As lembranças imundas são inundadas. Nada é imundo. Tudo é mundo. Falta-me o talento arcaico da lamentação. Solto gargalhadas quando o corpo pede gemidos. É necessário absolver a modernidade. Chega de ironias, cruzemos as pernas. O passado apascenta as suas metáforas num ecran de 180 graus. Podemos pedir justiça aos deuses que constantemente nos tentam aldrabar? A minha face é anterior à minha face? As tragédias farão justiça ao derramar tanto sangue? A vingança faz o prazer de Deus? O meu prazer limita-se aos avatares do corpo e da sua consciência. Devemos combater “espiritualmente” quando só nos podemos ganhar? Continuo urgentemente relaxado. Acolho a sobreabundância sem receio das suas piroseiras poéticas.

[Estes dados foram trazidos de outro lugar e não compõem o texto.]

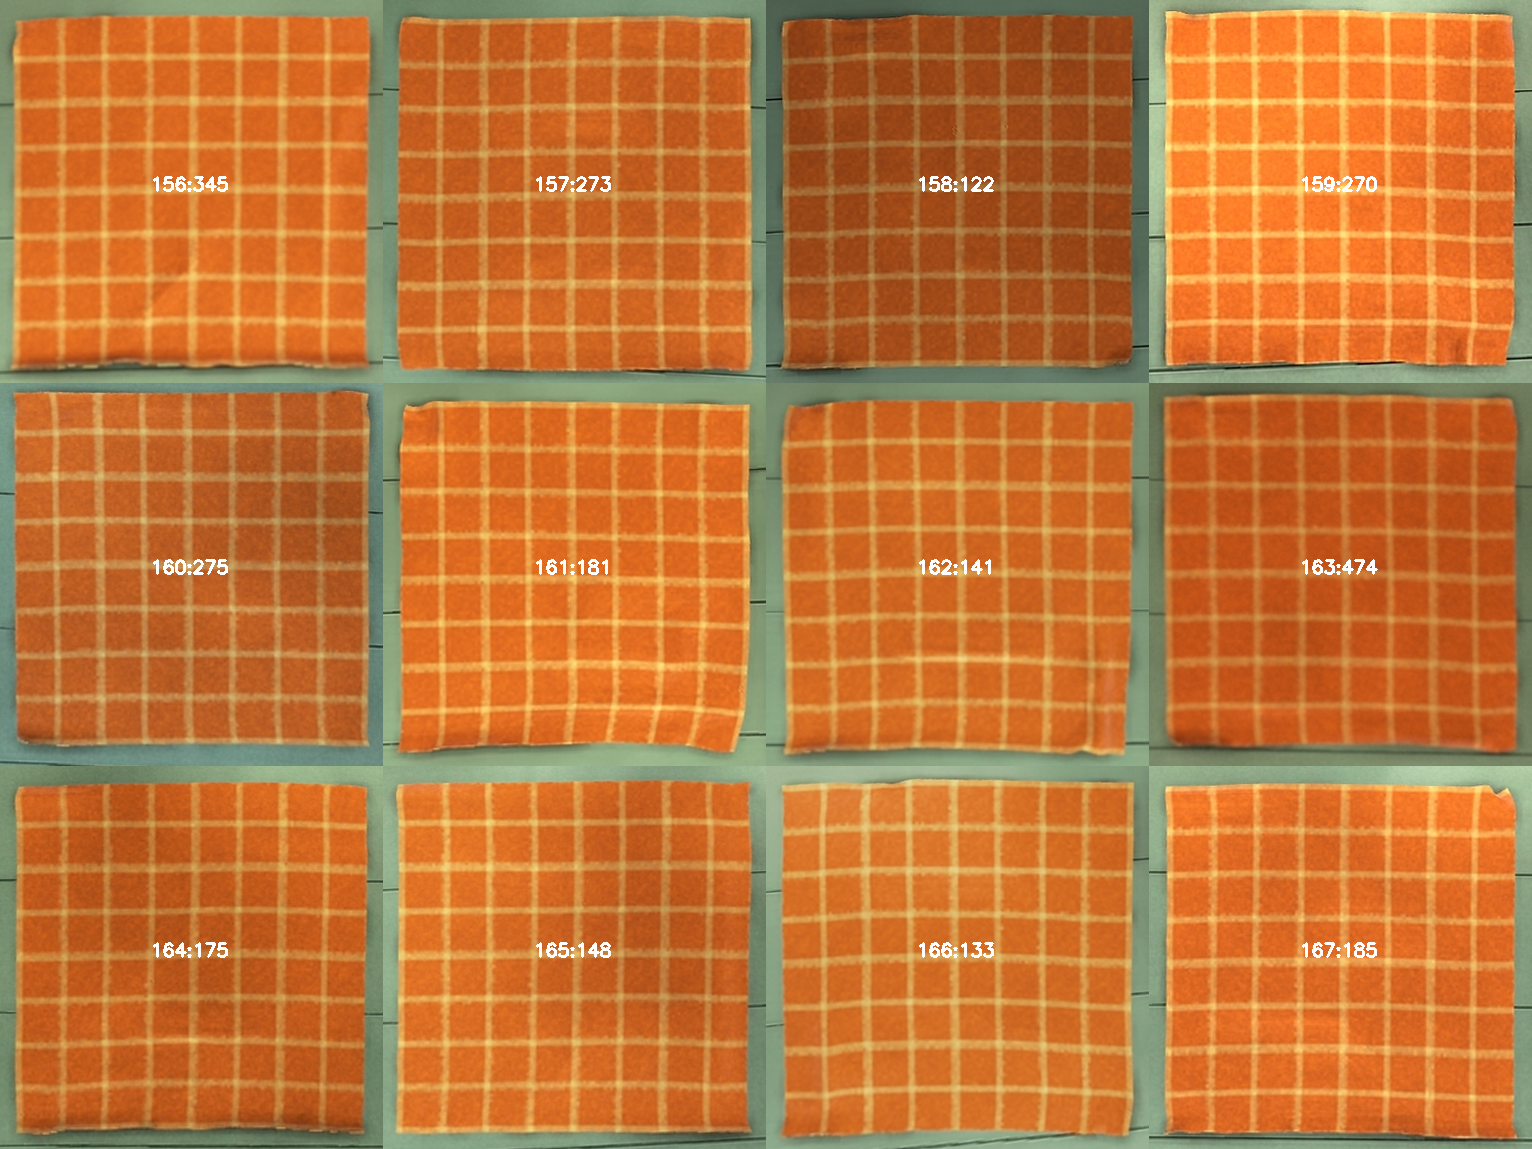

As auroras ou as amigas noites? – é-me indiferente! O que fervilha nas mulheres é a ternura imensa que nos liberta do que no mundo é restrição. Rejeita o femenino e terás os infernos à perna. Então, despede-te da verdade como de uma personagem de faca e alguidar, e entra nas comichosas ilusões do absoluto.

aspiradores





Nada desdenhei – in-vado-me, desexplico-me. Asianei-me em técnicas górgianas e em socráticos koans. Tiro os tapetes às minhas convicções – desenrasco-me usando, com cepticismo, o senso comum.

O mundo é um longo tapete de idades que se desenrolam e cuja lingua beija a minha. A humanidade esquiva-se, complexamente. A velocidade da ciências é bastante desconcertante.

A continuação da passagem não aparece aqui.